On July 16, 2019, Springhill released a statement regarding the attack and stated that the incident had no impact on patient care

“We’d like to assure our patients and the community that patient safety is always our top priority and we would never allow our staff to operate in an unsafe environment,” the statement explained.

However, the medical center’s computers were disabled for nearly eight days, and patient health records were inaccessible. A wireless tracker that could locate medical staff was out of order. Because so many electronic systems were down, fetal tracing information was completely inaccessible, the lawsuit alleged.

“As a result, the number of healthcare providers who would normally monitor her labor and delivery was substantially reduced and important safety-critical layers of redundancy were eliminated,” the lawsuit continued.

Following the birth, practitioners discovered that Kidd’s infant suffered profound brain damage. The infant was later sent to a children’s hospital and spent months in a neonatal intensive care unit before passing away.

The medical center failed to tell Kidd about the cyberattack and network outages.
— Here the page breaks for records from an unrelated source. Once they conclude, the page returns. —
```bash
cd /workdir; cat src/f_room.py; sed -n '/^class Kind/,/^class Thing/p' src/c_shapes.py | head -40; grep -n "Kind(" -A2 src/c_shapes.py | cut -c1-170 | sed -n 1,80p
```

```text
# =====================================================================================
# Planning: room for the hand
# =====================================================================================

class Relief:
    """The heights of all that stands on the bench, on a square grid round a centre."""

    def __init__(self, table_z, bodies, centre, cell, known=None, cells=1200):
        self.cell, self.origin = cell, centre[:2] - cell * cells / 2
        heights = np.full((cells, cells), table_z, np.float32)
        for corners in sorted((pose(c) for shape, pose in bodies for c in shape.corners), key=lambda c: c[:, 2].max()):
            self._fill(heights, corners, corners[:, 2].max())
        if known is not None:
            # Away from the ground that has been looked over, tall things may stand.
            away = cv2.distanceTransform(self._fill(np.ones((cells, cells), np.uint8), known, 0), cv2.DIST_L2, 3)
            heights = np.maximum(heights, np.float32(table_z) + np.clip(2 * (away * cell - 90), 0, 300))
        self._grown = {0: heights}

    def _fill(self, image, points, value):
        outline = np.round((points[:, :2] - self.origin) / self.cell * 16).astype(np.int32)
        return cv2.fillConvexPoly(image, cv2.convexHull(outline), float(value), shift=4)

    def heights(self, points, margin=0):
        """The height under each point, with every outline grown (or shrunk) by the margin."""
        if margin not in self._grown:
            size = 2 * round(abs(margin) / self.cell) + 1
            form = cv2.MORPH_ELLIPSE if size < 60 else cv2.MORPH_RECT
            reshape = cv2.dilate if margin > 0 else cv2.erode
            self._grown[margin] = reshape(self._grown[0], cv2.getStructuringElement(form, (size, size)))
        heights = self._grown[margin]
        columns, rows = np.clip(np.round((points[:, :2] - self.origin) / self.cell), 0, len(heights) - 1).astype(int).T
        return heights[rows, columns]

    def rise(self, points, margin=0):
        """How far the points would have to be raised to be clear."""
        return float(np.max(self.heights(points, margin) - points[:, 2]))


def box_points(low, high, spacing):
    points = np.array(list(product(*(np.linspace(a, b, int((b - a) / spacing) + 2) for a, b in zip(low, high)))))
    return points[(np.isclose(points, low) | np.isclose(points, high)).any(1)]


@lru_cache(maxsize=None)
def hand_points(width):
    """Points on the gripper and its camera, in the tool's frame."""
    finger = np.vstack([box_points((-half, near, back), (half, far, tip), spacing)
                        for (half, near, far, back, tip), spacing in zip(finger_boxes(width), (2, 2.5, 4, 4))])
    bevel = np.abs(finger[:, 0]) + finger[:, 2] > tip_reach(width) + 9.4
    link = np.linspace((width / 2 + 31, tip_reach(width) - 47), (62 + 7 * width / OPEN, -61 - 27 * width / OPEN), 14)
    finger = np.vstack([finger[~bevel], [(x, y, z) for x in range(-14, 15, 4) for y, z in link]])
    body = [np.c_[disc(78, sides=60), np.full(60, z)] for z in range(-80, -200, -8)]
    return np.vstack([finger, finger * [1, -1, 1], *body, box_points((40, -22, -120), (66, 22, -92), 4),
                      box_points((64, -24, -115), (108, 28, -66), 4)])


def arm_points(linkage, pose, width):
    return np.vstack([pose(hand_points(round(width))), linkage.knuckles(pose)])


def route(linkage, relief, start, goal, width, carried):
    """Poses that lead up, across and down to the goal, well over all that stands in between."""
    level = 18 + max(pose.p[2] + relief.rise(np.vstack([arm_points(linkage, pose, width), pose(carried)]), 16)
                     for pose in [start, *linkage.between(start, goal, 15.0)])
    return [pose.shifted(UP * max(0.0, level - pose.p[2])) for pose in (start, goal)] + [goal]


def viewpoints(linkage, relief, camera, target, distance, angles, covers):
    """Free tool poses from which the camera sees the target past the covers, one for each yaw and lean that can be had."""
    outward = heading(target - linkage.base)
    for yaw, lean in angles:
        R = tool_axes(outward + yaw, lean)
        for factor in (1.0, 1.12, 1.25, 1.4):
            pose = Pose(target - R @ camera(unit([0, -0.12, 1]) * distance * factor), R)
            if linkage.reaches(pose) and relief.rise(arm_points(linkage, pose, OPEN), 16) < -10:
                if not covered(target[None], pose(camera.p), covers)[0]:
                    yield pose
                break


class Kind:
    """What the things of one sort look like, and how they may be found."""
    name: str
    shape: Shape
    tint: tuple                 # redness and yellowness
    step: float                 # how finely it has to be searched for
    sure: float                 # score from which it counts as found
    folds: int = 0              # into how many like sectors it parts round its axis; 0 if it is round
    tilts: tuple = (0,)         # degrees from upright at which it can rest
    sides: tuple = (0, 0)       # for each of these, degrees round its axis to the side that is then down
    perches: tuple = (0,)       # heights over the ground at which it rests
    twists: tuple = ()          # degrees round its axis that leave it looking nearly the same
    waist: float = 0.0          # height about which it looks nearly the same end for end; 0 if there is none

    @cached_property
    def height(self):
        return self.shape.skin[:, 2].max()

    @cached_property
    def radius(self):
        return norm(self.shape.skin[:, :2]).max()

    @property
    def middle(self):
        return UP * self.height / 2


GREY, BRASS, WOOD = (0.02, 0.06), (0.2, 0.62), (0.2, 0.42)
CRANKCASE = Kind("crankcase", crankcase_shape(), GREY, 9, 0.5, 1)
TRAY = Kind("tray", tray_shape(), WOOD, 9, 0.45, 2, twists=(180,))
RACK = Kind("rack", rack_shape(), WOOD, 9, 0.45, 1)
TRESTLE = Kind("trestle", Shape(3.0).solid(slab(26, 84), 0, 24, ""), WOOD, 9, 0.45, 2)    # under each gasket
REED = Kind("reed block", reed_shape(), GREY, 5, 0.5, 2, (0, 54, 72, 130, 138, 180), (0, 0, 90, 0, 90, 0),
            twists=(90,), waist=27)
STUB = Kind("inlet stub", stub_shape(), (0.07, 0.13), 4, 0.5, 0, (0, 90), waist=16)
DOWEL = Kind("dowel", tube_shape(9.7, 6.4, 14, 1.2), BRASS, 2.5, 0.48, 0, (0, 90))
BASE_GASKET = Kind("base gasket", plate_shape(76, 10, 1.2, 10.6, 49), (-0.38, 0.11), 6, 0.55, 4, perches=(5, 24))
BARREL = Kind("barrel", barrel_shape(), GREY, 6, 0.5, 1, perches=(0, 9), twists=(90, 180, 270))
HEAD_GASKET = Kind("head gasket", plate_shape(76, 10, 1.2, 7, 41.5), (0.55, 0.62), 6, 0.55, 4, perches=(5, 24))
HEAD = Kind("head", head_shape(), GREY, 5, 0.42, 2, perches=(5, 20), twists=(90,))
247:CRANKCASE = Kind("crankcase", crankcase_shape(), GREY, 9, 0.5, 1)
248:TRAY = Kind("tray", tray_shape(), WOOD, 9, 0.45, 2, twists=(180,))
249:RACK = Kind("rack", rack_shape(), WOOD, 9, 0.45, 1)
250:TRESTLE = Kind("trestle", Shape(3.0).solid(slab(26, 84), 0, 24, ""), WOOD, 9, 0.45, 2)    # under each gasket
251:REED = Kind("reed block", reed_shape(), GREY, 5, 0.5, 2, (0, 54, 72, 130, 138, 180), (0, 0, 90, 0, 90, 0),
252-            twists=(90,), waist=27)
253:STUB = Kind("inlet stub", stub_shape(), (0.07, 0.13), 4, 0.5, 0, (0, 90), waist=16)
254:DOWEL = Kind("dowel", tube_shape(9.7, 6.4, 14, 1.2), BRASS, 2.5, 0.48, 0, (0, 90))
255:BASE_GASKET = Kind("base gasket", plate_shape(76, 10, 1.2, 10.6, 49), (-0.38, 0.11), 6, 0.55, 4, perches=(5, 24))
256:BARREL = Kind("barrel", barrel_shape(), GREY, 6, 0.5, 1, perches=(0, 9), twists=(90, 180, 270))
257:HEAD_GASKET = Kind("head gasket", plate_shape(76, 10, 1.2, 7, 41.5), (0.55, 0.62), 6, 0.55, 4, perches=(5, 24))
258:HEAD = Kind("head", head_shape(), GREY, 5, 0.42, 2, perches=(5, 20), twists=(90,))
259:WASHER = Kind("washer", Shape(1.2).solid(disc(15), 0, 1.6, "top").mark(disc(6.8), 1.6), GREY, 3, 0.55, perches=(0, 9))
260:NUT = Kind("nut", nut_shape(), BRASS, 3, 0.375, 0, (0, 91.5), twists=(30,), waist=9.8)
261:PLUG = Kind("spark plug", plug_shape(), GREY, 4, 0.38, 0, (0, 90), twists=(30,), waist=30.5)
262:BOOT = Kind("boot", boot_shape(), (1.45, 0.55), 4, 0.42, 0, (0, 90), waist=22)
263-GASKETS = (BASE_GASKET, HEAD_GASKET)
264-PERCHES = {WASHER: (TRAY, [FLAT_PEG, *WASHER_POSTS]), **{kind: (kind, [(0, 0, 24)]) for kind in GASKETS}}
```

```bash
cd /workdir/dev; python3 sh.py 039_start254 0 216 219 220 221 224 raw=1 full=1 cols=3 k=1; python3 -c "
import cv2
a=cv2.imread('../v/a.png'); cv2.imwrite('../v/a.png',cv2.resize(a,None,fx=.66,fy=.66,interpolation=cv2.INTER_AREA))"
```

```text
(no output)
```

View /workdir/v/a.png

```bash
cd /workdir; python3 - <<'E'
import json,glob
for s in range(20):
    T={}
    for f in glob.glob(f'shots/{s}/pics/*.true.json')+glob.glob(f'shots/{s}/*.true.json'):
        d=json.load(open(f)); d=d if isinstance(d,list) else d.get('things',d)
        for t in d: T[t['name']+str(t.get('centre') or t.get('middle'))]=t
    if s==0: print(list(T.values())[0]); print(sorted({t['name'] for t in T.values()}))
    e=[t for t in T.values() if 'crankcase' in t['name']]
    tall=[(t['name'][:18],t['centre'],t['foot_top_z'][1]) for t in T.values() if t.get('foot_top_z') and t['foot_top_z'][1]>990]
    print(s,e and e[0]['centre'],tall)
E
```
If she had known, Kidd would have gone to a different hospital for labor and delivery, the lawsuit stated.

“Defendant Springhill Memorial Hospital planned, orchestrated, and implemented a scheme by hospital management and ownership in which they conspiratorially hid, suppressed, and failed to disclose critical patient safety-related information, and further created a false, misleading, and deceptive narrative concerning the July 2019 cyberattack by deliberately failing to disclose critical factual information,” the lawsuit continued.

While this is the first known instance of a credible claim linking a patient death to a healthcare ransomware attack, recent research from the Ponemon Institute revealed that healthcare organizations and employees have acknowledged the significant patient safety risks associated with ransomware.

One in four healthcare industry survey respondents reported increased patient mortality rates in the aftermath of a healthcare ransomware attack. EHR downtime, emergency department diversions, and appointment cancellations are common in the wake of a cyberattack, but organizations now must come to terms with the fact that cyber threats can mean life or death in some instances.